Components: The following components are used in this design. I’ve included each item’s datasheet (or document page, if a datasheet was exceptionally hard to find). Additionally, all components are through hole, and all capacitors are multilayer ceramic capacitors. For the sake of brevity, I’ve excluded data sheets for through hole resistors and diodes, as well as for other "common" components (due to my link-posting restrictions).

Arduino Mega

Voltage Regulator, model L7805CV Datasheet: https://cdn-shop.adafruit.com/product-files/2164/L7805CV.pdf

16x2 Character LCD Display: Datasheet for the LCD Display: https://cdn-shop.adafruit.com/product-files/181/p181.pdf Datasheet for the I2C IC: https://www.nxp.com/docs/en/data-sheet/PCF8574_PCF8574A.pdf

Rotary Encoder: Datasheet: https://www.handsontec.com/dataspecs/module/Rotary%20Encoder.pdf

MicroSD Card Breakout: Product page: https://www.adafruit.com/product/254

Adafruit 12-Key Capacitive Touch Sensor Breakout: Touch IC datasheet: https://cdn-shop.adafruit.com/datasheets/MPR121.pdf

Electromechanical Relay, model EC2-3NU: Datasheet: https://content.kemet.com/datasheets/KEM_R7002_EC2_EE2.pdf

Contactless Solenoid Valve: Product Page: https://www.mcmaster.com/5431t111

IR Receiver, model TSOP 38238: Datasheet: https://cdn-shop.adafruit.com/datasheets/tsop382.pdf

IR Emitting LED: Datasheet: https://cdn-shop.adafruit.com/datasheets/IR333_A_datasheet.pdf

RGB LED, Common Anode model: Datasheet: https://cdn-shop.adafruit.com/datasheets/FD-5WSRGB-A.pdf

Schematic: part 1 part 2

  • \$\begingroup\$ How come there are no pin numbers for most of the components?

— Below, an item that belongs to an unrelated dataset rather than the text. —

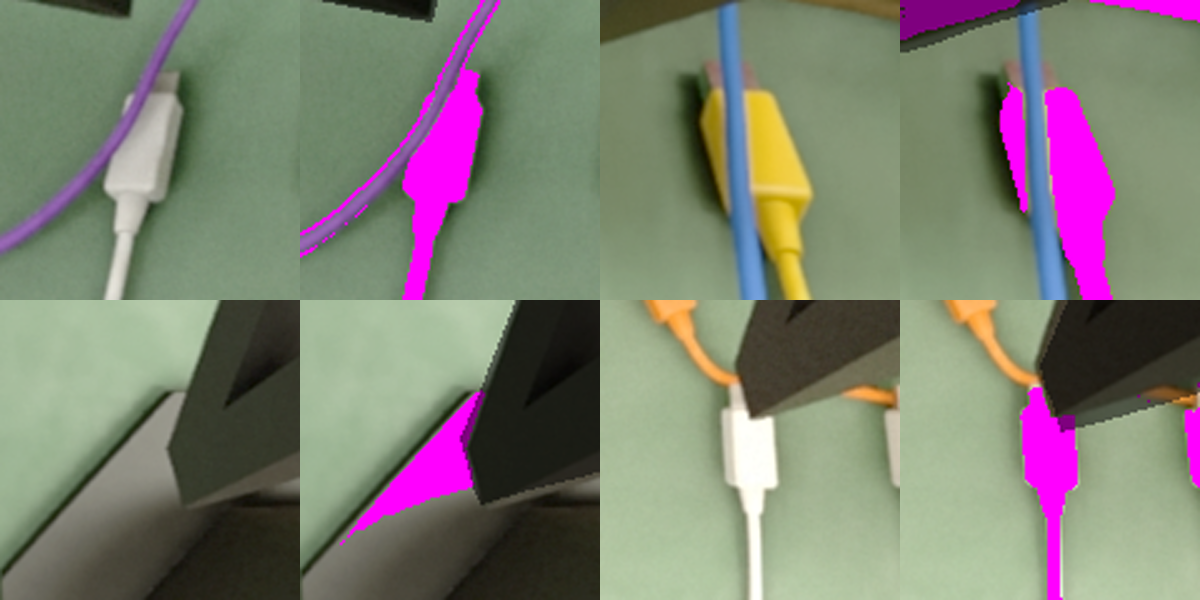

And put all of you I/O on the first page (or pages). \$\endgroup\$
    – SteveSh
    Apr 24, 2020 at 1:17
  • 1
    \$\begingroup\$ You don't need the diode or the traces on the other side of the relay connected at all. You can have the trace if you want, but the diode serves no purpose. \$\endgroup\$
    – Ron Beyer
    Apr 24, 2020 at 3:01
  • \$\begingroup\$ @RonBeyer thanks for the response. Aren’t flyback diodes “protective” when it comes to solenoids/ EM relays? \$\endgroup\$
    – orjün
    Apr 24, 2020 at 3:42
  • \$\begingroup\$ I'm talking about the diode to ground in the bottom side of the relay on the unused contacts, D8. \$\endgroup\$
    – Ron Beyer
    Apr 24, 2020 at 3:43
  • \$\begingroup\$ Oh so sorry, I misread. \$\endgroup\$
    – orjün
    Apr 24, 2020 at 3:44

1 Answer 1


Well, a few things.


  • Draw landscape mode on a standard size. 17x11 is good (or its closest metric equivalent), is about the right size for viewability on screen and in printing, yet gives enough room for stuff.
  • Normal place for the title block is the lower right of the page. It should include at least the following:
    • project name
    • page title
    • document number
    • document revision
    • date
    • page number
    • number of pages
  • Have a cover page with a block diagram.
  • Have a Revision History
  • Hierarchical schematics don't really work for a small design. It doesn't do the documenting job that a block diagram can do. Just draw a flat design.
  • Put more things on each page, grouping like elements together.
  • Use off-pages to connect elements. Your drawing tool should support automatically adding page references (annotation.)
  • Where's the pin numbers and pin names? Need to have those.

Design Information

  • Add some kind of a mechanical plan (doesn't have to be exact.)
  • Prepare a PCB stackup plan. Number of layers, copper weight, thickness.
  • Identify any signals that require special layout (differential pairs, impedance control, power traces, etc.)
  • All your ICs and active components should have a part type call-out, with some kind of package information (e.g., 'L7805-TO-220').
  • For specialty components, it's helpful to show a manufacturer part number as a reference (such as the rotary encoder, relay, others).
  • All your parts should have a footprint (sometimes called a 'decal') assigned. You may decide to display this on the schematic, or not. You will need it for layout, and the footprint call-out has to be in the PCB layout library, or it needs to be created as a new part.
  • For passive components, include any critical information.
    • Resistors: value, tolerance, power rating if other than minimal
    • Capacitors: value, tolerance, voltage rating, formulation
    • Inductors: value, tolerance, specific part number (standardization is poor for these.)

Manufacturing Information

  • Understand thoroughly how your CAD tool creates a Bill of Material (BOM).
    • Especially, learn how to merge in external part data when you create your BOM.
    • Make up an internal part numbering system for all your parts. It doesn't matter what numbering system you use, so long as each part type is unique.
    • For each part type that you create, include a detailed description, and a list of exact manufacturer part numbers (your Approved Vendor List, or AVL.) Organizing this in a master spreadsheet works well.
    • Add this part number as an attribute to each part on your schematic.
  • Displaying your assigned part number on the schematic is optional. I don't do it now, but have worked at places that required it.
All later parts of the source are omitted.